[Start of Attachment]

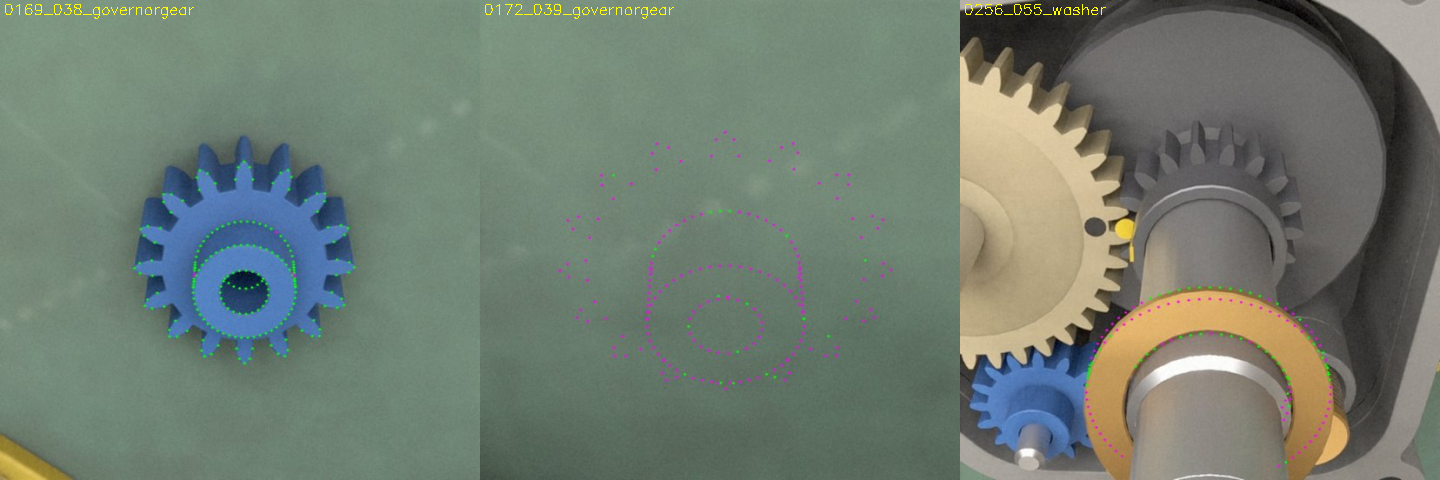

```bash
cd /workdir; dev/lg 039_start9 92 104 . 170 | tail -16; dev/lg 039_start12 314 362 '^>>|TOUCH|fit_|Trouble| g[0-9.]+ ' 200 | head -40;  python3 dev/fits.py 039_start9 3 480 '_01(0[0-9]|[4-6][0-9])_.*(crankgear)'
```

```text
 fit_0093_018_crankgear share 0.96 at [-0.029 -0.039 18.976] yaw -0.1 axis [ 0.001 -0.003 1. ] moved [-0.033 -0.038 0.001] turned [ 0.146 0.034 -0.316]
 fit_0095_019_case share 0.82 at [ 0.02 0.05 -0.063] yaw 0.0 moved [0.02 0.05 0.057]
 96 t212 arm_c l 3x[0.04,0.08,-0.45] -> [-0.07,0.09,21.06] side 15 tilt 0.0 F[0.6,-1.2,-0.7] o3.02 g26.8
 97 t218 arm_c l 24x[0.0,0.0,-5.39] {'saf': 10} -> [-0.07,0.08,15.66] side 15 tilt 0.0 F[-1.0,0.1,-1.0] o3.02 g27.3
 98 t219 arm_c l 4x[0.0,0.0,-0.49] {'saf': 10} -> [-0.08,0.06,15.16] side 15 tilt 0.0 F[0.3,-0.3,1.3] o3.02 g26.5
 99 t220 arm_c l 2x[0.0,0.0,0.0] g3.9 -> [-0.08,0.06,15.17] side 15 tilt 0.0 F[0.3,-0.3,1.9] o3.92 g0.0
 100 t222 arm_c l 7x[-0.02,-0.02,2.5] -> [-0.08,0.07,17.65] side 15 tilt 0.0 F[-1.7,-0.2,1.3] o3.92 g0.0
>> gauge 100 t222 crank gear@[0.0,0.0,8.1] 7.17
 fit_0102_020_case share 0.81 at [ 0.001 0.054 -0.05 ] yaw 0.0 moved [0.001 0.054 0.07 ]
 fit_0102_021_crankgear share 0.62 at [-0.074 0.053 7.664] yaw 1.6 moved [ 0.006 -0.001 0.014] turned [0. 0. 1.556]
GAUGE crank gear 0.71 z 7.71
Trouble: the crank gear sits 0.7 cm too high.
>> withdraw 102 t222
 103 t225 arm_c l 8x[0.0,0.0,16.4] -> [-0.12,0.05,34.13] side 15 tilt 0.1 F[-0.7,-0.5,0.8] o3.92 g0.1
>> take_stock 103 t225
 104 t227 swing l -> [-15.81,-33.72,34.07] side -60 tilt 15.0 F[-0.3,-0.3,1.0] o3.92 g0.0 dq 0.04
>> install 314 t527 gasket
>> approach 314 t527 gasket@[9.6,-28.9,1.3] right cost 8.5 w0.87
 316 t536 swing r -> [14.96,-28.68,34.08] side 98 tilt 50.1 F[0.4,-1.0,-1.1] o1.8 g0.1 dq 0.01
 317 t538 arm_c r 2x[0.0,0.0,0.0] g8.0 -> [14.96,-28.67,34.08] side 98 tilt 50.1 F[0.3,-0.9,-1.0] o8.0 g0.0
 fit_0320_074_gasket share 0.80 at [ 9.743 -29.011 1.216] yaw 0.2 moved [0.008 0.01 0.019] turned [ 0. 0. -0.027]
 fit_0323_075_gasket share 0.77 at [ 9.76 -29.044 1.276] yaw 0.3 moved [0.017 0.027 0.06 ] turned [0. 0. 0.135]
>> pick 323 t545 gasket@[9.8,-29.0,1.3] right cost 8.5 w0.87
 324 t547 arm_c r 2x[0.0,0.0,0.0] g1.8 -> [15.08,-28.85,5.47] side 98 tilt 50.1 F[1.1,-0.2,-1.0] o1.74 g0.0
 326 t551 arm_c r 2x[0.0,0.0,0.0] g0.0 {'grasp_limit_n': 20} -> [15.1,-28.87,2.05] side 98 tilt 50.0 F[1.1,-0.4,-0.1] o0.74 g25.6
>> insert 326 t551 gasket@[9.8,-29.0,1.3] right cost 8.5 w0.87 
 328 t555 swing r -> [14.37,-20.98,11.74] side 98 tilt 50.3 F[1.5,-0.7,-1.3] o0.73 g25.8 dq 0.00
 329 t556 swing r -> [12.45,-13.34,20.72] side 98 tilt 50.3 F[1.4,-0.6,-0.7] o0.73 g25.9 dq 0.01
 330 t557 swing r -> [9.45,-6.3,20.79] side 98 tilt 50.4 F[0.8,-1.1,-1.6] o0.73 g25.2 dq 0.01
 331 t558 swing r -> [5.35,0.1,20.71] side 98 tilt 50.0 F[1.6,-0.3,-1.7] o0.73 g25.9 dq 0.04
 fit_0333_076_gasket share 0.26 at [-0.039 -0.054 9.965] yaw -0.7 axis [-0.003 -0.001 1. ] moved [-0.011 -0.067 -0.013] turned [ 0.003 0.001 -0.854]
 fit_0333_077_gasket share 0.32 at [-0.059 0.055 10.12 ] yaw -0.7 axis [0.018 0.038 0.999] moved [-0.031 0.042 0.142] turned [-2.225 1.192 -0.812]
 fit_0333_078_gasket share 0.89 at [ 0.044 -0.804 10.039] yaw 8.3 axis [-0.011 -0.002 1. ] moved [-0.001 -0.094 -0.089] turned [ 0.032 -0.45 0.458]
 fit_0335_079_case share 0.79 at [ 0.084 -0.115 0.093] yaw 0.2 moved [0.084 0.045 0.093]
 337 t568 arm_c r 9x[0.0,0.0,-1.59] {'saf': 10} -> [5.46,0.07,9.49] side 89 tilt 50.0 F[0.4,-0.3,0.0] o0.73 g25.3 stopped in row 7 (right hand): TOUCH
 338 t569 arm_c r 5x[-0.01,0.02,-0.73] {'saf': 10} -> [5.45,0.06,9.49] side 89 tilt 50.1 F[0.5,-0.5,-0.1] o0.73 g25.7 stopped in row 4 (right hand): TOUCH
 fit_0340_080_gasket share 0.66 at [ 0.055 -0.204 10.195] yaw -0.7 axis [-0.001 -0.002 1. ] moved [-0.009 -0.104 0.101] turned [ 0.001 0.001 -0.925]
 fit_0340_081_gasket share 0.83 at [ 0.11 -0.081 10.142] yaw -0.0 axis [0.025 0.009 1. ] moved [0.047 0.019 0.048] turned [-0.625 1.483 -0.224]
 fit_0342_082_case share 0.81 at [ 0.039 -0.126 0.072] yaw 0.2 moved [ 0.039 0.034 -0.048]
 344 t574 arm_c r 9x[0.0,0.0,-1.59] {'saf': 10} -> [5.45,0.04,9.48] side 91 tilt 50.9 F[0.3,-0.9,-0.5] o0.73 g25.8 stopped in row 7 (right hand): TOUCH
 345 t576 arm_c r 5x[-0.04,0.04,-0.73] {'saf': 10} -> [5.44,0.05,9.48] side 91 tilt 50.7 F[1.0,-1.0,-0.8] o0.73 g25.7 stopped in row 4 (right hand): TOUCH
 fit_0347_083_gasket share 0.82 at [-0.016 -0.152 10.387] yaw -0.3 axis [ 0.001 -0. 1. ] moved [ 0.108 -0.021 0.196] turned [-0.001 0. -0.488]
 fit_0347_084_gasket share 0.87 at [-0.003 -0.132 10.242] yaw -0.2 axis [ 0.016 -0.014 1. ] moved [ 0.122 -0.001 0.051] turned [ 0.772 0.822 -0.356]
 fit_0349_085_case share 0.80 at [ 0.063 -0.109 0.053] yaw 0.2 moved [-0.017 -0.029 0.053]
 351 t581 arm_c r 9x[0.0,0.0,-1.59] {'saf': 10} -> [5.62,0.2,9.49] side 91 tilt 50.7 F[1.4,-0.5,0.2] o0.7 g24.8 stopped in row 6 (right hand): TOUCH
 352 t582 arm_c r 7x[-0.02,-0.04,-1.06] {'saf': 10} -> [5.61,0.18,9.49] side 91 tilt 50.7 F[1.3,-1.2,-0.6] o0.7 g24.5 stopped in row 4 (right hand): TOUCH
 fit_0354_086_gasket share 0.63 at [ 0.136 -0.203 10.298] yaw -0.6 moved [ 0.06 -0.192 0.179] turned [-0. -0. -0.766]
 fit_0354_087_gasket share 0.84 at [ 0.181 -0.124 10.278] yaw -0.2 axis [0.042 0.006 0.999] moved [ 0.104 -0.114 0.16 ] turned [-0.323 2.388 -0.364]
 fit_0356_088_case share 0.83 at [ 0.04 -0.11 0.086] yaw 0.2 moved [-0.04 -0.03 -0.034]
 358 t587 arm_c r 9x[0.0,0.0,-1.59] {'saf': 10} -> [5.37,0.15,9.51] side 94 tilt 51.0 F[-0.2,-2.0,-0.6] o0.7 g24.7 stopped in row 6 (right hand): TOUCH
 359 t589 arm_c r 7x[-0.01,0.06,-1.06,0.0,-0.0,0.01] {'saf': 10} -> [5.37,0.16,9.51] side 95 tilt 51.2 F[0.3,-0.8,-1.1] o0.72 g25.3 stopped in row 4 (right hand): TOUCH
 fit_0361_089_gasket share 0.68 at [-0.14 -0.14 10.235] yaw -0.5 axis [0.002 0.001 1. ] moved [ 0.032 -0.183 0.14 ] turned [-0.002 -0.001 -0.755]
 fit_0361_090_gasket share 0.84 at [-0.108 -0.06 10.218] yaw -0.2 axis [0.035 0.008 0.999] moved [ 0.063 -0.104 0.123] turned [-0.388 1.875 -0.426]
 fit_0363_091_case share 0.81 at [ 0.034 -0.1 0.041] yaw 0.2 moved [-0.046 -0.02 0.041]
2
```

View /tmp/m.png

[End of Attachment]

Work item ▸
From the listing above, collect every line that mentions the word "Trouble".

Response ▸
cd /workdir; dev/lg 039_start9 92 104 . 170 | tail -16; dev/lg 039_start12 314 362 '^>>|TOUCH|fit_|Trouble| g[0-9.]+ ' 200 | head -40;  python3 dev/fits.py 039_start9 3 480 '_01(0[0-9]|[4-6][0-9])_.*(crankgear)'
Trouble: the crank gear sits 0.7 cm too high.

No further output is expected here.